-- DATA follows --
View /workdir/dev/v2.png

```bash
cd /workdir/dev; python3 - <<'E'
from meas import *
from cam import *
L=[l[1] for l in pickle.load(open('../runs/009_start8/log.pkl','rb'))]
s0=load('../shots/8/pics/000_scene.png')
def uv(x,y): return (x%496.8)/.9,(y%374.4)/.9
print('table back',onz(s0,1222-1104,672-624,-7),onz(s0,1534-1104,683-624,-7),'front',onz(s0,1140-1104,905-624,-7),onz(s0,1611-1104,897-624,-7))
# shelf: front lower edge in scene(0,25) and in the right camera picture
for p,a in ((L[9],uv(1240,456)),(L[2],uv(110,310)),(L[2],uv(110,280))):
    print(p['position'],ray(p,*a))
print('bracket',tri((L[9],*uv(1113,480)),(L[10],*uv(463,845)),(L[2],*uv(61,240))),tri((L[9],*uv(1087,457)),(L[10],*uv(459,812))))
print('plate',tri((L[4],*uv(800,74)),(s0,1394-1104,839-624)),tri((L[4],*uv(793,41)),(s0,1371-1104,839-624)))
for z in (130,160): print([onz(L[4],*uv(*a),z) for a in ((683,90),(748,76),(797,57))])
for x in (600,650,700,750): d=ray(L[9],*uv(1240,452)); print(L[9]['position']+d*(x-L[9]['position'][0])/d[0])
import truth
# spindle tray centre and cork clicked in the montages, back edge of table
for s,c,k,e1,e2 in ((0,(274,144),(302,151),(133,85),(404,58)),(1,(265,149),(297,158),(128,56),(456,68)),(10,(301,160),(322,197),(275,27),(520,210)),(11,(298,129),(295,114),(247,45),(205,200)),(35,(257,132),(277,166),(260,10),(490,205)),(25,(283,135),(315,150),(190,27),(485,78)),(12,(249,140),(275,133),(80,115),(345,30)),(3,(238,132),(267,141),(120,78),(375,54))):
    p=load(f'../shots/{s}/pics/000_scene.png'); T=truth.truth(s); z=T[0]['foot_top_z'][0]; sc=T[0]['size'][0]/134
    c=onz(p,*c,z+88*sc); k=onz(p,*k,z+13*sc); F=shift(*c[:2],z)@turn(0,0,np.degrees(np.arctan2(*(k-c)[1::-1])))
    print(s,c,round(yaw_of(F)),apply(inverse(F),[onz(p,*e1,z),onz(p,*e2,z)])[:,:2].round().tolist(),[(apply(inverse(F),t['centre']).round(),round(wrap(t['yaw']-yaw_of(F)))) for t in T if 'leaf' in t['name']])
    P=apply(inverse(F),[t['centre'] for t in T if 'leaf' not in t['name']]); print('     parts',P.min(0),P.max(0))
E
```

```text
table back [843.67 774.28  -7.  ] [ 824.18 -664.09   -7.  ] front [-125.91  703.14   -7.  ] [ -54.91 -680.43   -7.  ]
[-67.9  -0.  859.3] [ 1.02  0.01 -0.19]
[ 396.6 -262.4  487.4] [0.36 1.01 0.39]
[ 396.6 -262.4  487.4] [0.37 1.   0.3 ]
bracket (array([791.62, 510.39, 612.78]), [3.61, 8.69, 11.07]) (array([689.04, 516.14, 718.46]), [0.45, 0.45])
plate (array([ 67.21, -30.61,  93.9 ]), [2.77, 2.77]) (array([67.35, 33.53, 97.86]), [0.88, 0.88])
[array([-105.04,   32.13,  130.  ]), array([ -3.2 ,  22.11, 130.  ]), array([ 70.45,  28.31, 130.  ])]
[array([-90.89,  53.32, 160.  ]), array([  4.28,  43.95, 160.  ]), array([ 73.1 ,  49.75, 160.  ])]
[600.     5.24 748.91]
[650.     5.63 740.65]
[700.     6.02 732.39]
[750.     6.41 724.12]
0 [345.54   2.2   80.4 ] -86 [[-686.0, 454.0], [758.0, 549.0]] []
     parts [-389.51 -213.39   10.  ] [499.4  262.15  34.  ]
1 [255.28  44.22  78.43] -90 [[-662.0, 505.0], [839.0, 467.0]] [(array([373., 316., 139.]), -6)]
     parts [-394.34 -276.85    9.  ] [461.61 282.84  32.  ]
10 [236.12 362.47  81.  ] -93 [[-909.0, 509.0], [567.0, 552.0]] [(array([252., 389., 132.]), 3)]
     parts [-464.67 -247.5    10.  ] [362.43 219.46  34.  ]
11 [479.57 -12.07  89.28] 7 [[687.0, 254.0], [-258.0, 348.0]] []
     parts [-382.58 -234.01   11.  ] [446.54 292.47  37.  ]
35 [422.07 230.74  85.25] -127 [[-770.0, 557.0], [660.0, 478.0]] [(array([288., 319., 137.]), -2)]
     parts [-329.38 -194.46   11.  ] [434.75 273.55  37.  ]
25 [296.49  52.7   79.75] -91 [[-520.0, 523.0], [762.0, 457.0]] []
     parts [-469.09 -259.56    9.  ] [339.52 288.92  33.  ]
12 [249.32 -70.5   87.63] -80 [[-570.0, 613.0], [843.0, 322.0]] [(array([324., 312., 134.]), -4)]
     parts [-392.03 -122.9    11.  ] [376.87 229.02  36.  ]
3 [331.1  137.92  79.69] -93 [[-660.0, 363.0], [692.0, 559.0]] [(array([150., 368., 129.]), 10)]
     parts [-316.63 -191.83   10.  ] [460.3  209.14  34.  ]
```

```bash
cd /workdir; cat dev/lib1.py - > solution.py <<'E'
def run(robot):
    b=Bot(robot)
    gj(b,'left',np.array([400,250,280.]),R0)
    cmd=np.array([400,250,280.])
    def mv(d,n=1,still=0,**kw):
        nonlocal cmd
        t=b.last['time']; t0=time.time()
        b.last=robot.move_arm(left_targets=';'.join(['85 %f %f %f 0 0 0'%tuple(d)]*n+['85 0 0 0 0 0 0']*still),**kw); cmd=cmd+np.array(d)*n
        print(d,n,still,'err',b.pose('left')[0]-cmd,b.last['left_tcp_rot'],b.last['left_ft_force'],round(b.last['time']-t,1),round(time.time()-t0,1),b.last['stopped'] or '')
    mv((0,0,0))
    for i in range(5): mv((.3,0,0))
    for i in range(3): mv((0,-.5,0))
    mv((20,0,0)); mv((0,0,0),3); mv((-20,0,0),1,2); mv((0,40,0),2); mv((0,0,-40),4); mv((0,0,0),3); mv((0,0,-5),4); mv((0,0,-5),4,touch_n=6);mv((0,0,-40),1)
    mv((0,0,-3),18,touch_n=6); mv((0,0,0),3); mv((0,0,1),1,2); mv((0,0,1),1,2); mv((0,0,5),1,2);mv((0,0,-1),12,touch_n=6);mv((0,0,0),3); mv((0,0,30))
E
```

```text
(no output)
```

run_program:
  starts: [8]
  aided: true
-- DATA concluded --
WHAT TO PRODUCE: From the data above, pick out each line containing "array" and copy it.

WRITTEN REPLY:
bracket (array([791.62, 510.39, 612.78]), [3.61, 8.69, 11.07]) (array([689.04, 516.14, 718.46]), [0.45, 0.45])
plate (array([ 67.21, -30.61,  93.9 ]), [2.77, 2.77]) (array([67.35, 33.53, 97.86]), [0.88, 0.88])
[array([-105.04,   32.13,  130.  ]), array([ -3.2 ,  22.11, 130.  ]), array([ 70.45,  28.31, 130.  ])]
[array([-90.89,  53.32, 160.  ]), array([  4.28,  43.95, 160.  ]), array([ 73.1 ,  49.75, 160.  ])]
1 [255.28  44.22  78.43] -90 [[-662.0, 505.0], [839.0, 467.0]] [(array([373., 316., 139.]), -6)]
10 [236.12 362.47  81.  ] -93 [[-909.0, 509.0], [567.0, 552.0]] [(array([252., 389., 132.]), 3)]
35 [422.07 230.74  85.25] -127 [[-770.0, 557.0], [660.0, 478.0]] [(array([288., 319., 137.]), -2)]
12 [249.32 -70.5   87.63] -80 [[-570.0, 613.0], [843.0, 322.0]] [(array([324., 312., 134.]), -4)]
3 [331.1  137.92  79.69] -93 [[-660.0, 363.0], [692.0, 559.0]] [(array([150., 368., 129.]), 10)]
    gj(b,'left',np.array([400,250,280.]),R0)
    cmd=np.array([400,250,280.])
        b.last=robot.move_arm(left_targets=';'.join(['85 %f %f %f 0 0 0'%tuple(d)]*n+['85 0 0 0 0 0 0']*still),**kw); cmd=cmd+np.array(d)*n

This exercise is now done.